Police have been criticised after attempting to prevent a weekly newspaper journalist tweeting news updates from the scene of a rooftop drama.
She swiftly broke the story on the paper’s website and started tweeting from the scene about what was happening.
But Keeley was then approached by a PCSO who took her to a police officer who made it clear he wanted her to stop tweeting, before telling her that she would be “spoken to in due course”.
Said Keele: “I was doing my job providing updates, nothing ill-informed, just responding to people asking what was going on.
“I was made to feel as if it was my tweets that were encouraging people to come down and that the police were having some ‘operational problems’.
“There were a number of police cars and fire engines – the helicopter was also up for a long time – people didn’t need us to tell them something was going on.”
The incident began shortly before 8pm and ended with a 16-year-old being detained at around 11pm.
BoS editor Chris Gill said: “Tweeting is part and parcel of modern media, and we act responsibly in a professional capacity at all times.
“We are unhappy anyone should try to prevent a reporter doing their job and will continue to supply our 3,000 plus @bedfordnews followers with updates.”

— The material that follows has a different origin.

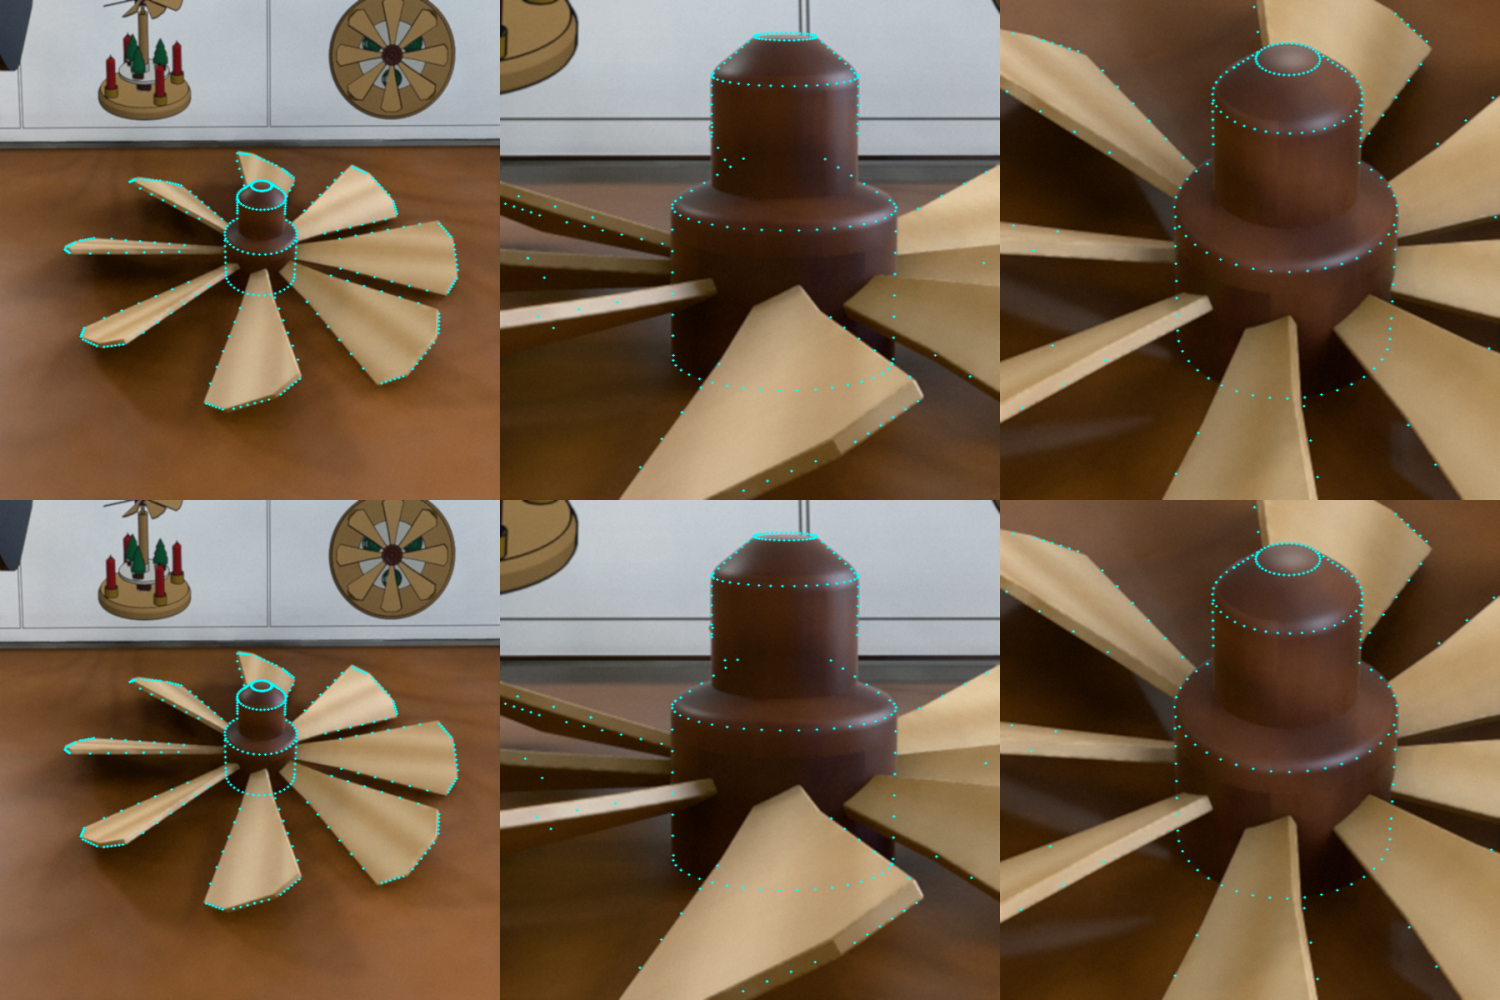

Bob Satchwell, executive director of the Society of Editors, added: “What is sad is that police officers do increasingly seem to think that they have powers which would normally only be associated with totalitarian states.
“Let’s hope that the police remind all their new recruits and existing officers that the media, particularly local papers, play a very important part in keeping the public informed and they should be helped not hindered.”
A spokeswoman for Bedfordshire Police told the paper that officers were given a talk about the media in their first few weeks of training.
She said: “We have a good working relationship with the local media and it is unfortunate that in this instance your reporter has had a negative experience.
“We know that when dealing with highly sensitive situations it can become extremely stressful. However, we would expect all police officers and staff to be courteous and polite when speaking with journalists and the general public.
“We are in the process of tracing the officer involved to explain the protocol that should be followed when dealing with journalists at operational cordons. We hope this situation will not reoccur.”